We consider this the 6th deadly sin of churnalism: keep testing, report just once. We will try to keep providing more evidence to convince you that this synthesis is correct, that many researchers are testing certain hot topics over and over, that their analytical plans are flexible, and as such they generate a broad range of results. Only some of these results -- the ones that are provocative, acceptable, and the ones that reach (or can be made to reach) “statistical significance” -- filter through the journals and into the news stream.
Makes sense. Basically there are the pre-existing biases against things like red meat and processed meat, and in favor of things like vegetables. And then the plausibility and what seems interesting / sexy. And then the journals. All these different layers of what actually makes it to publication, and then there's the media coverage on top of that witch is sort of like another layer of the same biases. And in all of that making no mention of the inaccurate food frequency questionnaires and healthy user bias. It's a minefield out there, but pretty easy to see why you keep seeing articles about how terrible bacon is and how amazing blueberries are, for example. Most individual food ingredients are not that powerful one way or the other (though there are obviously some exceptions).
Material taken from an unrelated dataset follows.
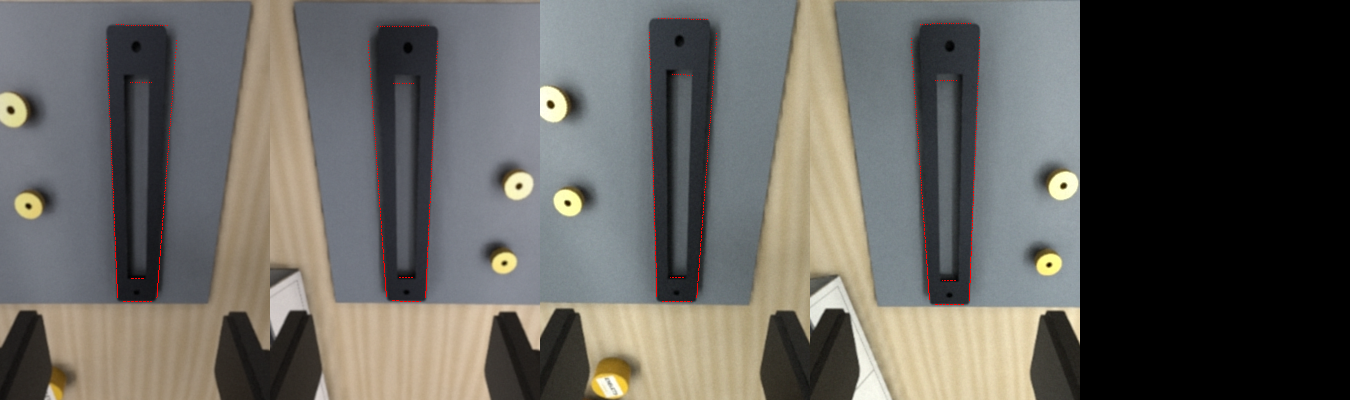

Interesting article. For the most part I agree with the conclusions. However, my takeaway is what I notice missing most from study design, is the lack of instructive distinctions in the host population. We are not all the same. Precision Medicine was supposed to address this by focusing more on the individual, but I think that has turned into window dressing and a way for corporate medicine to pretend they are actually following some of functional medicine principles efforts to find root causes, when in reality they are not. Perhaps it is NOT so much the input, but rather the health of the host which protects the body from various insults along the way. I'm not just referring to age, gender and ethnicity host variables, though those are important. I would like to see study distinctions such as microbial diversity in the gut microbiome, C section vs vaginal, breast-fed vs not breast-fed and for how long, vaccinated and unvaccinated, delayed vaccination, selective vaccination, age at first vaccination, autoimmunity or cancer in the immediate family as study variables.